Wat zijn datapunten en datareeksen?

 Een datapunt is een individuele observatie of meting.
 Een datareeks is een verzameling van datapunten die samen een variabele vertegenwoordigen.

Hoe verhouden variabelen, operationalisaties, meetinstrumenten en manipulaties zich tot elkaar?

1. Construct → Variabele → Operationalisatie → Meetinstrument:
o Abstracte constructen worden vertaald naar variabelen die meetbaar zijn via operationalisaties
en meetinstrumenten.
2. Manipulaties worden toegepast op onafhankelijke variabelen om effecten te observeren op
afhankelijke variabelen.
3. Datapunten zijn de resultaten van deze processen en vormen samen datareeksen.

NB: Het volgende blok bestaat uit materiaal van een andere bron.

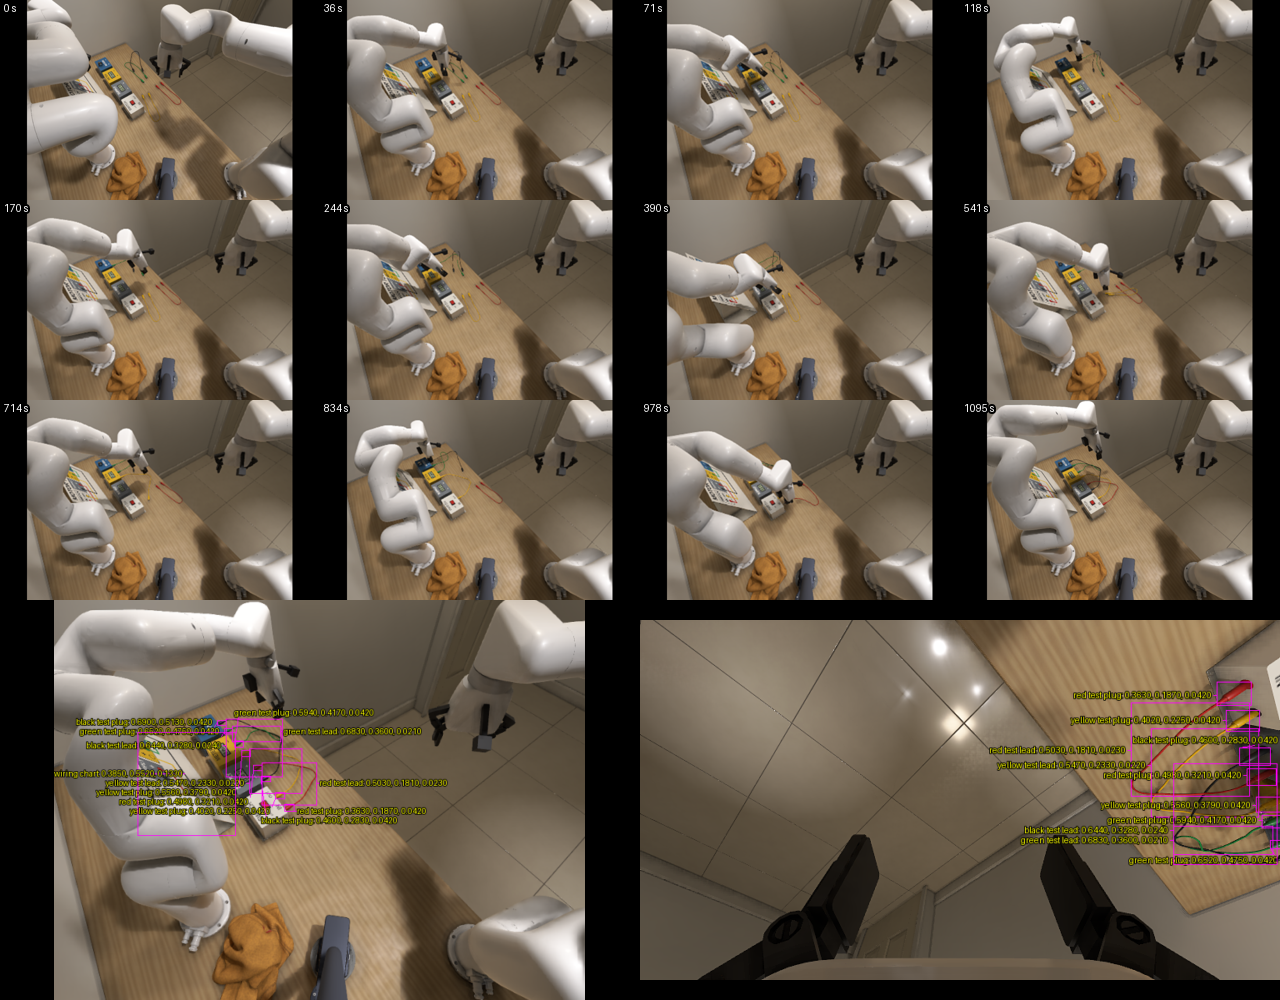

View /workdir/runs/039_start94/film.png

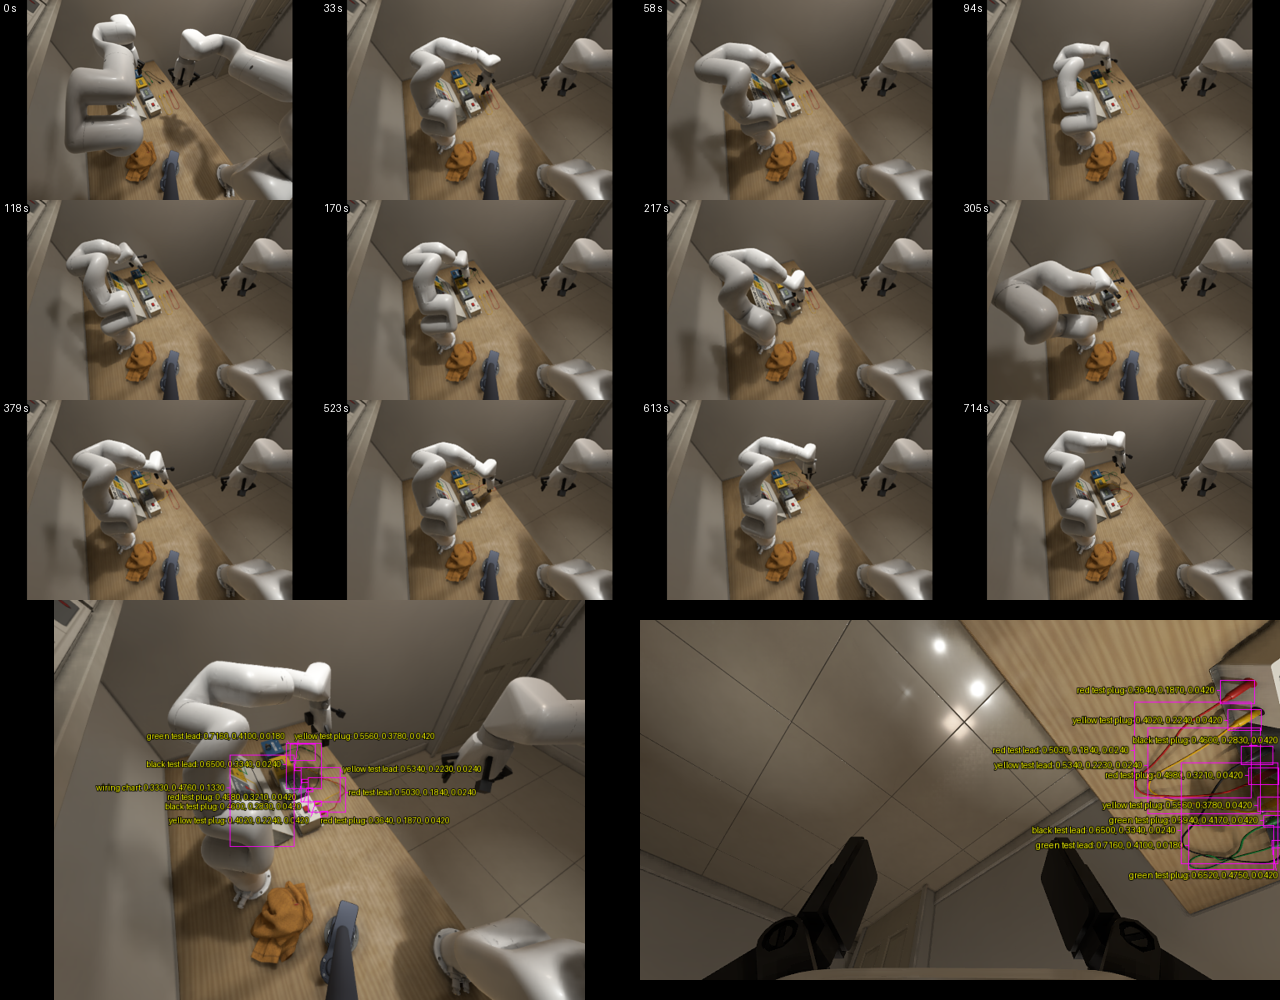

Thema 1.3 - Betrouwbaarheid en Validiteit

Wat is betrouwbaarheid?

 Betrouwbaarheid verwijst naar de consistentie of herhaalbaarheid van metingen.
 Een betrouwbaar meetinstrument geeft telkens dezelfde resultaten bij herhaling onder dezelfde
omstandigheden.
 Voorbeelden:
o Een schaal die consistent hetzelfde gewicht aangeeft voor hetzelfde object.
o Hoge correlatie tussen metingen van hetzelfde construct (test-hertest betrouwbaarheid).

Wat is validiteit?

 Validiteit betekent dat een meetinstrument meet wat het beoogt te meten.
 Er zijn verschillende typen validiteit:
1. Interne validiteit: De mate waarin causale conclusies binnen het onderzoek gerechtvaardigd
zijn.

, 2. Externe validiteit: De generaliseerbaarheid van de resultaten naar andere populaties of
situaties.
3. Constructvaliditeit: De mate waarin een meetinstrument een construct juist meet.
4. Inhoudsvaliditeit: De mate waarin de inhoud van een meetinstrument alle aspecten van een
construct dekt.

Hoe verhouden verschillende opvattingen van validiteit zich tot elkaar?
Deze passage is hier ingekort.